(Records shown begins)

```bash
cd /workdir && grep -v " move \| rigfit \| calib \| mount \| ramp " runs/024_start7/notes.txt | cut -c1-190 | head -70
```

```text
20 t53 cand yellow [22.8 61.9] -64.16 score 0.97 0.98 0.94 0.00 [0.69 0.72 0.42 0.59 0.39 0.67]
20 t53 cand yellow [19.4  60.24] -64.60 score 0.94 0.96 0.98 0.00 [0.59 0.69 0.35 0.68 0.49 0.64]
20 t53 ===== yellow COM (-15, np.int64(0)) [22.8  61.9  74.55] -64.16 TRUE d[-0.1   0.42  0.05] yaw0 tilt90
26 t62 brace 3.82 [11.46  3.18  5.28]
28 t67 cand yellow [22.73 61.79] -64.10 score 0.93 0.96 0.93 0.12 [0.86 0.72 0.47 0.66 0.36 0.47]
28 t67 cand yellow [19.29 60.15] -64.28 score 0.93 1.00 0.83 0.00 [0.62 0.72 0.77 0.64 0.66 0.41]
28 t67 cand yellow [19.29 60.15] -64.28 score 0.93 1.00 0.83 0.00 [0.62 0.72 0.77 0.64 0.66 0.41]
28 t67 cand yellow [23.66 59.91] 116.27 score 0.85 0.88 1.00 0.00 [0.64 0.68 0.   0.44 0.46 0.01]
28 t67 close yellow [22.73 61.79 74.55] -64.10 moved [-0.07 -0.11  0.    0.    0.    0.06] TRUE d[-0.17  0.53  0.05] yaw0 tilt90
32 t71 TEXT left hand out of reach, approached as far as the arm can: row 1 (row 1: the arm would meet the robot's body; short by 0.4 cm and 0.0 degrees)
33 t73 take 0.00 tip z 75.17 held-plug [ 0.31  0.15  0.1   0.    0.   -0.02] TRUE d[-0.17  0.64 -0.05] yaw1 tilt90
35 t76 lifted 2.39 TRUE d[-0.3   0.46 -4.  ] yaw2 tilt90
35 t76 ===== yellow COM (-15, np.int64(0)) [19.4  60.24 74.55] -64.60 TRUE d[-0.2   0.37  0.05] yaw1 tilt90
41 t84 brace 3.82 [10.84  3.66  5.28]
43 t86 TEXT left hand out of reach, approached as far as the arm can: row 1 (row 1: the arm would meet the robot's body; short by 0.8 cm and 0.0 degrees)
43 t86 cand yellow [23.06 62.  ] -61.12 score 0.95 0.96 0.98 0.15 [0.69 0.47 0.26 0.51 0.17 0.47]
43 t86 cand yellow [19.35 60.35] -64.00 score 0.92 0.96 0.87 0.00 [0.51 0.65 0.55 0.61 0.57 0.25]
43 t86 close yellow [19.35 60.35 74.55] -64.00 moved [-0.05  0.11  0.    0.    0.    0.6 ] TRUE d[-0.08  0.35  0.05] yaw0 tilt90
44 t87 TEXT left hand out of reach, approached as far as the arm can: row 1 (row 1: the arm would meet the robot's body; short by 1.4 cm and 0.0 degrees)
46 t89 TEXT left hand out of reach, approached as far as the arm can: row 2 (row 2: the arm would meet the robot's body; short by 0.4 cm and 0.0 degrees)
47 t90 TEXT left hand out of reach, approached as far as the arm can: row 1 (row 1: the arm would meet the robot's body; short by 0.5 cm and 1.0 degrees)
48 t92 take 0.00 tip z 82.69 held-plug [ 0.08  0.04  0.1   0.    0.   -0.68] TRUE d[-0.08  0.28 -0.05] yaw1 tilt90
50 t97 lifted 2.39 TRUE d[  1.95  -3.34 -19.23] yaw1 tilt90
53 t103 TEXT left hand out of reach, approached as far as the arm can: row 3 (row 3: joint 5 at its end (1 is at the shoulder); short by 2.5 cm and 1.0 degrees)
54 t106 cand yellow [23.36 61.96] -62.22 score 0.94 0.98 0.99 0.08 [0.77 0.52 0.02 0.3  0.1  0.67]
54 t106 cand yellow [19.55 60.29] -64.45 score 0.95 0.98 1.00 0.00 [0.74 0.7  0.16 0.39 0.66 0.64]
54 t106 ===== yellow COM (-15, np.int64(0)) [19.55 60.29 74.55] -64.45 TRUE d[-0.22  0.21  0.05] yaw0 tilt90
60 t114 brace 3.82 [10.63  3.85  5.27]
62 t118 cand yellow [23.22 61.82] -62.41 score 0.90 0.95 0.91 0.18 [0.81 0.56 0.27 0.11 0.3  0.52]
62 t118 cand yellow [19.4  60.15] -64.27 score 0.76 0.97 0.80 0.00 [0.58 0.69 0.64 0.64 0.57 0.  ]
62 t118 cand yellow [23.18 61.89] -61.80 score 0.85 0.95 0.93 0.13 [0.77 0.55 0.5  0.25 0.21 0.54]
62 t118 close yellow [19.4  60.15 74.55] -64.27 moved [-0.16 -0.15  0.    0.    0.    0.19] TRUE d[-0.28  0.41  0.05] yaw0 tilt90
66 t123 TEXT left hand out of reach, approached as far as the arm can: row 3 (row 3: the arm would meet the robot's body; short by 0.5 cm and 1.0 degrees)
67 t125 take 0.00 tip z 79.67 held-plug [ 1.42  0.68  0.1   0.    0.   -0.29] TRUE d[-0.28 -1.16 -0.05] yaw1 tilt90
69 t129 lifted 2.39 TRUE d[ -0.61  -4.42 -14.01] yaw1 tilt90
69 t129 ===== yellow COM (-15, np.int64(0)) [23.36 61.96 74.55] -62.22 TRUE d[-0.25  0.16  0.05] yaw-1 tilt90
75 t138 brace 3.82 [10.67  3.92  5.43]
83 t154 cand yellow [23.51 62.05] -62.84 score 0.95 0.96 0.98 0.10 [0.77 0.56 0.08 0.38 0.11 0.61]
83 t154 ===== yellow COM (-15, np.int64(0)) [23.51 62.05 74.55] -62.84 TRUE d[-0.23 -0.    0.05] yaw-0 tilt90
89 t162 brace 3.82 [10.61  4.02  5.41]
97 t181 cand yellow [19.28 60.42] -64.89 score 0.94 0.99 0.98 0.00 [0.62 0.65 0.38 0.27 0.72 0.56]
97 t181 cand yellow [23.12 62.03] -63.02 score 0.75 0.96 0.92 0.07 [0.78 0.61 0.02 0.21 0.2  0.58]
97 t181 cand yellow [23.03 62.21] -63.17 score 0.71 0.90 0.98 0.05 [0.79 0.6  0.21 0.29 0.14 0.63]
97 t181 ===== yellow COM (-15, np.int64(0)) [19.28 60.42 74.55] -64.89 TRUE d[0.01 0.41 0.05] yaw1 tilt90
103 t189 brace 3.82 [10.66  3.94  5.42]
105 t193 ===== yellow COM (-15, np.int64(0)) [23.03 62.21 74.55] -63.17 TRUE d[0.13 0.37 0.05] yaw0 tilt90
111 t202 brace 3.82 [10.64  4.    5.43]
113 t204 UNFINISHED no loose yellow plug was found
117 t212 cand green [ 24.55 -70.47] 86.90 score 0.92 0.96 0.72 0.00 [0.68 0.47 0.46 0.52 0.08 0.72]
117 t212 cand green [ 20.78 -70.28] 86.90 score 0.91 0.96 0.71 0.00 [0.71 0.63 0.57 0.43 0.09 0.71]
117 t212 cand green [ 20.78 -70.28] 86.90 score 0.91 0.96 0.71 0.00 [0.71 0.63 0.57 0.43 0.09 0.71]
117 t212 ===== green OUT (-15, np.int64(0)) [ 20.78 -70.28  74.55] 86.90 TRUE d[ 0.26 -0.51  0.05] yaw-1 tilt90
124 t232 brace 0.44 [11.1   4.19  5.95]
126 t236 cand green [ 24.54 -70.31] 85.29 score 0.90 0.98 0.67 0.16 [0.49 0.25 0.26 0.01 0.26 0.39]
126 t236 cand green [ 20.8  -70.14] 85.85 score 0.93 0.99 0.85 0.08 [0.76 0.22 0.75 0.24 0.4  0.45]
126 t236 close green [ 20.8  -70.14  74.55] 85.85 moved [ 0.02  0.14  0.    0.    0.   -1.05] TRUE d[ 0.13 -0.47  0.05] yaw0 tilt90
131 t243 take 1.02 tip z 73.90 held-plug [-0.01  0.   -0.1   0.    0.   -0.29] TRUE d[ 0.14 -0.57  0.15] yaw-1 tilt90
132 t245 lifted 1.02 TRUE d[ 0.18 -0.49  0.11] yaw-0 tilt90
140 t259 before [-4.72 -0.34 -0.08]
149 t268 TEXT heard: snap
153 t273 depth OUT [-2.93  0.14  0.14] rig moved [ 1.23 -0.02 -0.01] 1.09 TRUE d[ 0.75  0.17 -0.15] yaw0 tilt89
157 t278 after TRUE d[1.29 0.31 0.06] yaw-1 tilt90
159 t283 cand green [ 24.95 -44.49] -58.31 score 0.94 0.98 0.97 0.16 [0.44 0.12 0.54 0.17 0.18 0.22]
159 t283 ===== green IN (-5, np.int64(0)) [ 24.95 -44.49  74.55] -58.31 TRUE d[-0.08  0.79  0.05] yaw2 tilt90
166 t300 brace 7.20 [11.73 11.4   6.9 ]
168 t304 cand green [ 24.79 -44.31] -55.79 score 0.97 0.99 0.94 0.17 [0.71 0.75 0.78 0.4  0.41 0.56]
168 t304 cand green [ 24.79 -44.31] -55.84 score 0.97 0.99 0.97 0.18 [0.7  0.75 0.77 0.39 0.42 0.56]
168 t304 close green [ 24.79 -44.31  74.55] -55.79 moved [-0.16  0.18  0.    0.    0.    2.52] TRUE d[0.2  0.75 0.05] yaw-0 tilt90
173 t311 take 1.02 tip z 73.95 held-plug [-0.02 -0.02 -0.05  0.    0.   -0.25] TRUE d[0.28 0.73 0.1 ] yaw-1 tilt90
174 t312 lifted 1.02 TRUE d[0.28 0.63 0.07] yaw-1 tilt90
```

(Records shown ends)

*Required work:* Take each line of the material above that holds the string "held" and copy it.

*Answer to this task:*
33 t73 take 0.00 tip z 75.17 held-plug [ 0.31  0.15  0.1   0.    0.   -0.02] TRUE d[-0.17  0.64 -0.05] yaw1 tilt90
48 t92 take 0.00 tip z 82.69 held-plug [ 0.08  0.04  0.1   0.    0.   -0.68] TRUE d[-0.08  0.28 -0.05] yaw1 tilt90
67 t125 take 0.00 tip z 79.67 held-plug [ 1.42  0.68  0.1   0.    0.   -0.29] TRUE d[-0.28 -1.16 -0.05] yaw1 tilt90
131 t243 take 1.02 tip z 73.90 held-plug [-0.01  0.   -0.1   0.    0.   -0.29] TRUE d[ 0.14 -0.57  0.15] yaw-1 tilt90
173 t311 take 1.02 tip z 73.95 held-plug [-0.02 -0.02 -0.05  0.    0.   -0.25] TRUE d[0.28 0.73 0.1 ] yaw-1 tilt90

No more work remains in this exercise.